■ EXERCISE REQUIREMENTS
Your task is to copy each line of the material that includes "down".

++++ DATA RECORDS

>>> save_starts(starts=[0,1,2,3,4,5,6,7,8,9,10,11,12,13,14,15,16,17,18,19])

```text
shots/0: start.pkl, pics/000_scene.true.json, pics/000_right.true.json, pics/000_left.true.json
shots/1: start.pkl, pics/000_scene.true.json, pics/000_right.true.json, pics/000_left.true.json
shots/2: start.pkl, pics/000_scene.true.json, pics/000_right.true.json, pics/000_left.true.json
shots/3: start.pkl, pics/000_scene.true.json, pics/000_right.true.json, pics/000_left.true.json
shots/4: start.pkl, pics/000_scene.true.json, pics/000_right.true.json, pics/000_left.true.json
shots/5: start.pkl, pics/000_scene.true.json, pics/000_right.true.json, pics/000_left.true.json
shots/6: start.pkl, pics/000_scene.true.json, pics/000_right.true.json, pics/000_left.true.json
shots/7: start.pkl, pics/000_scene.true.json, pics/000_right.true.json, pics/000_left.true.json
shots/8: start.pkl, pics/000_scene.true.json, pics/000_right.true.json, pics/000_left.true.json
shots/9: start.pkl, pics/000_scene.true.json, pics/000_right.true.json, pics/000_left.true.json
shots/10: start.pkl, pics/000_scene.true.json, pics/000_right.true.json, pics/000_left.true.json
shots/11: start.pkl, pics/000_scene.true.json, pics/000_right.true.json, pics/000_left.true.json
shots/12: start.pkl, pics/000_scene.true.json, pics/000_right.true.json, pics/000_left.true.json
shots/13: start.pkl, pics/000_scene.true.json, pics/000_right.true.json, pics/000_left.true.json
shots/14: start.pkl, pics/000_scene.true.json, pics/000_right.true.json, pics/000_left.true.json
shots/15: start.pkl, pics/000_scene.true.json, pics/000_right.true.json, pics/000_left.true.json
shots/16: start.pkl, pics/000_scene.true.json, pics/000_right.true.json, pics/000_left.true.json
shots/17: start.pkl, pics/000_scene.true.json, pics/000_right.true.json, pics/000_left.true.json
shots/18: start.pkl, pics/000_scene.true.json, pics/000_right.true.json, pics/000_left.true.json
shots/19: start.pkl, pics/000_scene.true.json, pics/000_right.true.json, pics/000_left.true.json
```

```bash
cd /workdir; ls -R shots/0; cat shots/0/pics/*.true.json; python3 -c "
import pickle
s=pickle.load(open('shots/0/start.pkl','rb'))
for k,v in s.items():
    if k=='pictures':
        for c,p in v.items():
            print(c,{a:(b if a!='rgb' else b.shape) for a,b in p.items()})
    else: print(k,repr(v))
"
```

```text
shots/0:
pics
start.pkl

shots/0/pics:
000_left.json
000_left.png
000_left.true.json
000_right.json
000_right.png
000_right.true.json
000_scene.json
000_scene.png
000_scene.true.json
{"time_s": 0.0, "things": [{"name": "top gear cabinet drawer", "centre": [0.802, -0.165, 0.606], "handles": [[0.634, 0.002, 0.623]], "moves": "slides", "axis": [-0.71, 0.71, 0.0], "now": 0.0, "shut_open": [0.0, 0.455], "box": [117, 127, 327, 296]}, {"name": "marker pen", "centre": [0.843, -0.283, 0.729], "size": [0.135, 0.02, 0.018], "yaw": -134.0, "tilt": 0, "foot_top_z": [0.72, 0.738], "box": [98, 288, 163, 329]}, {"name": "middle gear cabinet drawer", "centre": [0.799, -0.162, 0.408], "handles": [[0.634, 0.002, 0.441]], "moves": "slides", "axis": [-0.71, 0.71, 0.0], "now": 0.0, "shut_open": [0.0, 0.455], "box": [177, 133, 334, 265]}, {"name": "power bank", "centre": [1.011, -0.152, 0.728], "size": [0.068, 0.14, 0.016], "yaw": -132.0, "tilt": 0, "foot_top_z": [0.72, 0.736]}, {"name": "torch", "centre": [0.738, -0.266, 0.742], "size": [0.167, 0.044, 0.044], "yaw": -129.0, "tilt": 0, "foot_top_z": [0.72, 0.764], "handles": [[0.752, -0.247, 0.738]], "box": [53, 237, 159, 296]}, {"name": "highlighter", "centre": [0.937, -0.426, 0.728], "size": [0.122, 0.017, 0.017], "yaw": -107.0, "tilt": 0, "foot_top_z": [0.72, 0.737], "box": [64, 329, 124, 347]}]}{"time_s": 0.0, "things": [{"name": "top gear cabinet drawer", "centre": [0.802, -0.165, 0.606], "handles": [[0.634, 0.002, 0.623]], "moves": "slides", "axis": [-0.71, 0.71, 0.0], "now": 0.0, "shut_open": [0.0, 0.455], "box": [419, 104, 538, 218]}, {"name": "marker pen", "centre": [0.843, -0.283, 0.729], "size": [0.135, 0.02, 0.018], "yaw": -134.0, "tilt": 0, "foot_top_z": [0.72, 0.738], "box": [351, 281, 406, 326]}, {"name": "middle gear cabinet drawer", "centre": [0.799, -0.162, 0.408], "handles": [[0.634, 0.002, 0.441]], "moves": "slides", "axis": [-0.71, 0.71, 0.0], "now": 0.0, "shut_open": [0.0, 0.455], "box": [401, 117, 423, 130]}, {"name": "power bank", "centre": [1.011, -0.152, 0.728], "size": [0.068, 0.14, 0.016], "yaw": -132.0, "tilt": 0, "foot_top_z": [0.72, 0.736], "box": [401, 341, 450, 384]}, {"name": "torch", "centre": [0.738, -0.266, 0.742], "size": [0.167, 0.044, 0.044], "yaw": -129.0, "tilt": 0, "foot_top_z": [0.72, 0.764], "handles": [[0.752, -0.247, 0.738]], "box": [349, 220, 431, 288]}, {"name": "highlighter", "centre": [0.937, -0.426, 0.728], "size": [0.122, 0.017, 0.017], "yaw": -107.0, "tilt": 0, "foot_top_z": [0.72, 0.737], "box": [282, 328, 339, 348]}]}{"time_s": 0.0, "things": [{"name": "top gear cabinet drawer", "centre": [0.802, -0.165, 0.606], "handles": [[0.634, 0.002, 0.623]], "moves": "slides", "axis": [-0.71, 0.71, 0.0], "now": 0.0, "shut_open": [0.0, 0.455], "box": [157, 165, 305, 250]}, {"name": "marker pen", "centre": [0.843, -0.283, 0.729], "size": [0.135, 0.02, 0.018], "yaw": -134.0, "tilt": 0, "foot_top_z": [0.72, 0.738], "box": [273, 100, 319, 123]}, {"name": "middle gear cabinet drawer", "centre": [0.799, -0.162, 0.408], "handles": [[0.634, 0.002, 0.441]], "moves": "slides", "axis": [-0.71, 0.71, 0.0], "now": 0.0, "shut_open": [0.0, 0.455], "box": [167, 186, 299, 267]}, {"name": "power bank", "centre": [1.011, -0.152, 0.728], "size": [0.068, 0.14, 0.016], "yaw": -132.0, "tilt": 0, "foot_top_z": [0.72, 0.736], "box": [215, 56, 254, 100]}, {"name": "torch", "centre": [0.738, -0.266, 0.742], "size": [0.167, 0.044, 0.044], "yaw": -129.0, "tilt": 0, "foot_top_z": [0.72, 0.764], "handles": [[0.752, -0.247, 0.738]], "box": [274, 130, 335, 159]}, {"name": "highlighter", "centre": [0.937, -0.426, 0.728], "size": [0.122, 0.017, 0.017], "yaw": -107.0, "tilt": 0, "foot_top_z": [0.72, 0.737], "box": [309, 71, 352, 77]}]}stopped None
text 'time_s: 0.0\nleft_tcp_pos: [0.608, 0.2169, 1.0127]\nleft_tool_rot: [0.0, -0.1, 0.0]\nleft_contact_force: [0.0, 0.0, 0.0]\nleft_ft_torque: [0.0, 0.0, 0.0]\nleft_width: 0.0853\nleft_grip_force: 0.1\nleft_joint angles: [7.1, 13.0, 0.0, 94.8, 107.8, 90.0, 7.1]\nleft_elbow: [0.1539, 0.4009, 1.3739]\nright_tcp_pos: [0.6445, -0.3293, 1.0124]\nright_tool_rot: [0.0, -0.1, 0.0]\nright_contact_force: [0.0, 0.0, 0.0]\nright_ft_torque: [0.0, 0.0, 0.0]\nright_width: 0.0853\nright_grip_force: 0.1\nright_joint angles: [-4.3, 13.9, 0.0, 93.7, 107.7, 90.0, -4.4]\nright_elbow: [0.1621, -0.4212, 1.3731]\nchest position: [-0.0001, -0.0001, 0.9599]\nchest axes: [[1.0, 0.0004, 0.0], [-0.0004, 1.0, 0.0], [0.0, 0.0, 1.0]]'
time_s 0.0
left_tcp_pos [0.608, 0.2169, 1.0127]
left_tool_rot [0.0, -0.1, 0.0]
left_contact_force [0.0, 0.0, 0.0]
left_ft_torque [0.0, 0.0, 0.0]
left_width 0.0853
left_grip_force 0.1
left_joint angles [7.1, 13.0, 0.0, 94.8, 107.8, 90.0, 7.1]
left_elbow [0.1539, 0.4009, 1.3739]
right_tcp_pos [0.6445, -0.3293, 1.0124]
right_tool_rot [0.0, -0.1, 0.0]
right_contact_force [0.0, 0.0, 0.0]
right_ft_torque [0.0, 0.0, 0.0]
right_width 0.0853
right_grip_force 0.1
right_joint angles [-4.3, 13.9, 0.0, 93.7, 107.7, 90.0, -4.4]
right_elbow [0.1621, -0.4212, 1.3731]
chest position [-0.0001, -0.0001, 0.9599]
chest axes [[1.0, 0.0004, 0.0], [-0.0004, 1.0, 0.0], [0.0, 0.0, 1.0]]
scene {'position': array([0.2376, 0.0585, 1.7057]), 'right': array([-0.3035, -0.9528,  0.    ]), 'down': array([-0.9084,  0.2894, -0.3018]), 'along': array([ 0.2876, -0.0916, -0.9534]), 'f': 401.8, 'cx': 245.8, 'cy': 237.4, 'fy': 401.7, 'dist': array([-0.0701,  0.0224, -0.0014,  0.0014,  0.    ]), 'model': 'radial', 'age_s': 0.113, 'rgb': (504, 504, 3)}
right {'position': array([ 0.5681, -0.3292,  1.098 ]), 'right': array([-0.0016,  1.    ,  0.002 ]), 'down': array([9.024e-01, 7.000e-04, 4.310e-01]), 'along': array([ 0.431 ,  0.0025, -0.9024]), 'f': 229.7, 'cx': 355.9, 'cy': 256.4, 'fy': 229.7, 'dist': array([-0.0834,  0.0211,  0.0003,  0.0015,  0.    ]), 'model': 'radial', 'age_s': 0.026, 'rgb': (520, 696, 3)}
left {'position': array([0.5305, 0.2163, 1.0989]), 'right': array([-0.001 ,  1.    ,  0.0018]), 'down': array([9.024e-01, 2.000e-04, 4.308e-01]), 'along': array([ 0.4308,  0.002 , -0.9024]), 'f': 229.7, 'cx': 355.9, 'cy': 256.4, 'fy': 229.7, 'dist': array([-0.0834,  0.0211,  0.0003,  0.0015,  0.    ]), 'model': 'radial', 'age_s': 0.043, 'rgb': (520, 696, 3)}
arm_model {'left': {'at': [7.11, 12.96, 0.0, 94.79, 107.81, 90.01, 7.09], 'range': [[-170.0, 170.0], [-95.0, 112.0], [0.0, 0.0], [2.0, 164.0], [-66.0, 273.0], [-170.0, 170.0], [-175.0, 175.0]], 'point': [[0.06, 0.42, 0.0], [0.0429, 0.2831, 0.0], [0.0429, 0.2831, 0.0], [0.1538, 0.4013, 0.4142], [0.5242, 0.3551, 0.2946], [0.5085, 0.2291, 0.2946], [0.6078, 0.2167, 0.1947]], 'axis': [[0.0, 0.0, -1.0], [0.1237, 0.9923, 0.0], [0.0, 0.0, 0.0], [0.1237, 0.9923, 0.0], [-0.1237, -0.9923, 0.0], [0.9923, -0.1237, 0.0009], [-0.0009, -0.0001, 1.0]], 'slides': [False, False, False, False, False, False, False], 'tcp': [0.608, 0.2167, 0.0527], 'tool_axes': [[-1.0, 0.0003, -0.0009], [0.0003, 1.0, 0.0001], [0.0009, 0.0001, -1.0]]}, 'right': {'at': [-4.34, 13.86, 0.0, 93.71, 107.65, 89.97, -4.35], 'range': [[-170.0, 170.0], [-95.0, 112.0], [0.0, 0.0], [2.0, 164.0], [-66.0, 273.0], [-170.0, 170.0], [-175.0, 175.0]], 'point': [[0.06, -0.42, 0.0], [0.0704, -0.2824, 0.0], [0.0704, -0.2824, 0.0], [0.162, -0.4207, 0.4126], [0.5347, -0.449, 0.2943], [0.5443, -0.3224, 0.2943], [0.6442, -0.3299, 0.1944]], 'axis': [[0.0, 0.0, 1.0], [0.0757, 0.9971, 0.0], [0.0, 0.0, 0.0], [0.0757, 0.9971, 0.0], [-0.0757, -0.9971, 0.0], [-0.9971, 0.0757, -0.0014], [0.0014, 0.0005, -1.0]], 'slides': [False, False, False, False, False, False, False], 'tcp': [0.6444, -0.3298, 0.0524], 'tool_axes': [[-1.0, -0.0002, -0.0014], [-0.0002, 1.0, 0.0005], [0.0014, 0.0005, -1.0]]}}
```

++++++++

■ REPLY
scene {'position': array([0.2376, 0.0585, 1.7057]), 'right': array([-0.3035, -0.9528,  0.    ]), 'down': array([-0.9084,  0.2894, -0.3018]), 'along': array([ 0.2876, -0.0916, -0.9534]), 'f': 401.8, 'cx': 245.8, 'cy': 237.4, 'fy': 401.7, 'dist': array([-0.0701,  0.0224, -0.0014,  0.0014,  0.    ]), 'model': 'radial', 'age_s': 0.113, 'rgb': (504, 504, 3)}
right {'position': array([ 0.5681, -0.3292,  1.098 ]), 'right': array([-0.0016,  1.    ,  0.002 ]), 'down': array([9.024e-01, 7.000e-04, 4.310e-01]), 'along': array([ 0.431 ,  0.0025, -0.9024]), 'f': 229.7, 'cx': 355.9, 'cy': 256.4, 'fy': 229.7, 'dist': array([-0.0834,  0.0211,  0.0003,  0.0015,  0.    ]), 'model': 'radial', 'age_s': 0.026, 'rgb': (520, 696, 3)}
left {'position': array([0.5305, 0.2163, 1.0989]), 'right': array([-0.001 ,  1.    ,  0.0018]), 'down': array([9.024e-01, 2.000e-04, 4.308e-01]), 'along': array([ 0.4308,  0.002 , -0.9024]), 'f': 229.7, 'cx': 355.9, 'cy': 256.4, 'fy': 229.7, 'dist': array([-0.0834,  0.0211,  0.0003,  0.0015,  0.    ]), 'model': 'radial', 'age_s': 0.043, 'rgb': (520, 696, 3)}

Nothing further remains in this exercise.